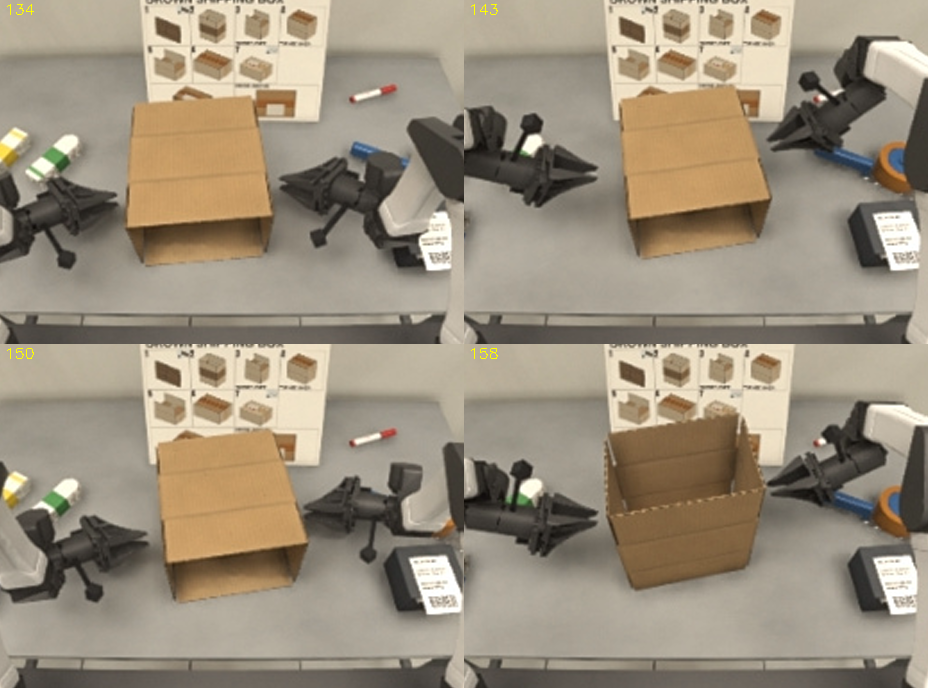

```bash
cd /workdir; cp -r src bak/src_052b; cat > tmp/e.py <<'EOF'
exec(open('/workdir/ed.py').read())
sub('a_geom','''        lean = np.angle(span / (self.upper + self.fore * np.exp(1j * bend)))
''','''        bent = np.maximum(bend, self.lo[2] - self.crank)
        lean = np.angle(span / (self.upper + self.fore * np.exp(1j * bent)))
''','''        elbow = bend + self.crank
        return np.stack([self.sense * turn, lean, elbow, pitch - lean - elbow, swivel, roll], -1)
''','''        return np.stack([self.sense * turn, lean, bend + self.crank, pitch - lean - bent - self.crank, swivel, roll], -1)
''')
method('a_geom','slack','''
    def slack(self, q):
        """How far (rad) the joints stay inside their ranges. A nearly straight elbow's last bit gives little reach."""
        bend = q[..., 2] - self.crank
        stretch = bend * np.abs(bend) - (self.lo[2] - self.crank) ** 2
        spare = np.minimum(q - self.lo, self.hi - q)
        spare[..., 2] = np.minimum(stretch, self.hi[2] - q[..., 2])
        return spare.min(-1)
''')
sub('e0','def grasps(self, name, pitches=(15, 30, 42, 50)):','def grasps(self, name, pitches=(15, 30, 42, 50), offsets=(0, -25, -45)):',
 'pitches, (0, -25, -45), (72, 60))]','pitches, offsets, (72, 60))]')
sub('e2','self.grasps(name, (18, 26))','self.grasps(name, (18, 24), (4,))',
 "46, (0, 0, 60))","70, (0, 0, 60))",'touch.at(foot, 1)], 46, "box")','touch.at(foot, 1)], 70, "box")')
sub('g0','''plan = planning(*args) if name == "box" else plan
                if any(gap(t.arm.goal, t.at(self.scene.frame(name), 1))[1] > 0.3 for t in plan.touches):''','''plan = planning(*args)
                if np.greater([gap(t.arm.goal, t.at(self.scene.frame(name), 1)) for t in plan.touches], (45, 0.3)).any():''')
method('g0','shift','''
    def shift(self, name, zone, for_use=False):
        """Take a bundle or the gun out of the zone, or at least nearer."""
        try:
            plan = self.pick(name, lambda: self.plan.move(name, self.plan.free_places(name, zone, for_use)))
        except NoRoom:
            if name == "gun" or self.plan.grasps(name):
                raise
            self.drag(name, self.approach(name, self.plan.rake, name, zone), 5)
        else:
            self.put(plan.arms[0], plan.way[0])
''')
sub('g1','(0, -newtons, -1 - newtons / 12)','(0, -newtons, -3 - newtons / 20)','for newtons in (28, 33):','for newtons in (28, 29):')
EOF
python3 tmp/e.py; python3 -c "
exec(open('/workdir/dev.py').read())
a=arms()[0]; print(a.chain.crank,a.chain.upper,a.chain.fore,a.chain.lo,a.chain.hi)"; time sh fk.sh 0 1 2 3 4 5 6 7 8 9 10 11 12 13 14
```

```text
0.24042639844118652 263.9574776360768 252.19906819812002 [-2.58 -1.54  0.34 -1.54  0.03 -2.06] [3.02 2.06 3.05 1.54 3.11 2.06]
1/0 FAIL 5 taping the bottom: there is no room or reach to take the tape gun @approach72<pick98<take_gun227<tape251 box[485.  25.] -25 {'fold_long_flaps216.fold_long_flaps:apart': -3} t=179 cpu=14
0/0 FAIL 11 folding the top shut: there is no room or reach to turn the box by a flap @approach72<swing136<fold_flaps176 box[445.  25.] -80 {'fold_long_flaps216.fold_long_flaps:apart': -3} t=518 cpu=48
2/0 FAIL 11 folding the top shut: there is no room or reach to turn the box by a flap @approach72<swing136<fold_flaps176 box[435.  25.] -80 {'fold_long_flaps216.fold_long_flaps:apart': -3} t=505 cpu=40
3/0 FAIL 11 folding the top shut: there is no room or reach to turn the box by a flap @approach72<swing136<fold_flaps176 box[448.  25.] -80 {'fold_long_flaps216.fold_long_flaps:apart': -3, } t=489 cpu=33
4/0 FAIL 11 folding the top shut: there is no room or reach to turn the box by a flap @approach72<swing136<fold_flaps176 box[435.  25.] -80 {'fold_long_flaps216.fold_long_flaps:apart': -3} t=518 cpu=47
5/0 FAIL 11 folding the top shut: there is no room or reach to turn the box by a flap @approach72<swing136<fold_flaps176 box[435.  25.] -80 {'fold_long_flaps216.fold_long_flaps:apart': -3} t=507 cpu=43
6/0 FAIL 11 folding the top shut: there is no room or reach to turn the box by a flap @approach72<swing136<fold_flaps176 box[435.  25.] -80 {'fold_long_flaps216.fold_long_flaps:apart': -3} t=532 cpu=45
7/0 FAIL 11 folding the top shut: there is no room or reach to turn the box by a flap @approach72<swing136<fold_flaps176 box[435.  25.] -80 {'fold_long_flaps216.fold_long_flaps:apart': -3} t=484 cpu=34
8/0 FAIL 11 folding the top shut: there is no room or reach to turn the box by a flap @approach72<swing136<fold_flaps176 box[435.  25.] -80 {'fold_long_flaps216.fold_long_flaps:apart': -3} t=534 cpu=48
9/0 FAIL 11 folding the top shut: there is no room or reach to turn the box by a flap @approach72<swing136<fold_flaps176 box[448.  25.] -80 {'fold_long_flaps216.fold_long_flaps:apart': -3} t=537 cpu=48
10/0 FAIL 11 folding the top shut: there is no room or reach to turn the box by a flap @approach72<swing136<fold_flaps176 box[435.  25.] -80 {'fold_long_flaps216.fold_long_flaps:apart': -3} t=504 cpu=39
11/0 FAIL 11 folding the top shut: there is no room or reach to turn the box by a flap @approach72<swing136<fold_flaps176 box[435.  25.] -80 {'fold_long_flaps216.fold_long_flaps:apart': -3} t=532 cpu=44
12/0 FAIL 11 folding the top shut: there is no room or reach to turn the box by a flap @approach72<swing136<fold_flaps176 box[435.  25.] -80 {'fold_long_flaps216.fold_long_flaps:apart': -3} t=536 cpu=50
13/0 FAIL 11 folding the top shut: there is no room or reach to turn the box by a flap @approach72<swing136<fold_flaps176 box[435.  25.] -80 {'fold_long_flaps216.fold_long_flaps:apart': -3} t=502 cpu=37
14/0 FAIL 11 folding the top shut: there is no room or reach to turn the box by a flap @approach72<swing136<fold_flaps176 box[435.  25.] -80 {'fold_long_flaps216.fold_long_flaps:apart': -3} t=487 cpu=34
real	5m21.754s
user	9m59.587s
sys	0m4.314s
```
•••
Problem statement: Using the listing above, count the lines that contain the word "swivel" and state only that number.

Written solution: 2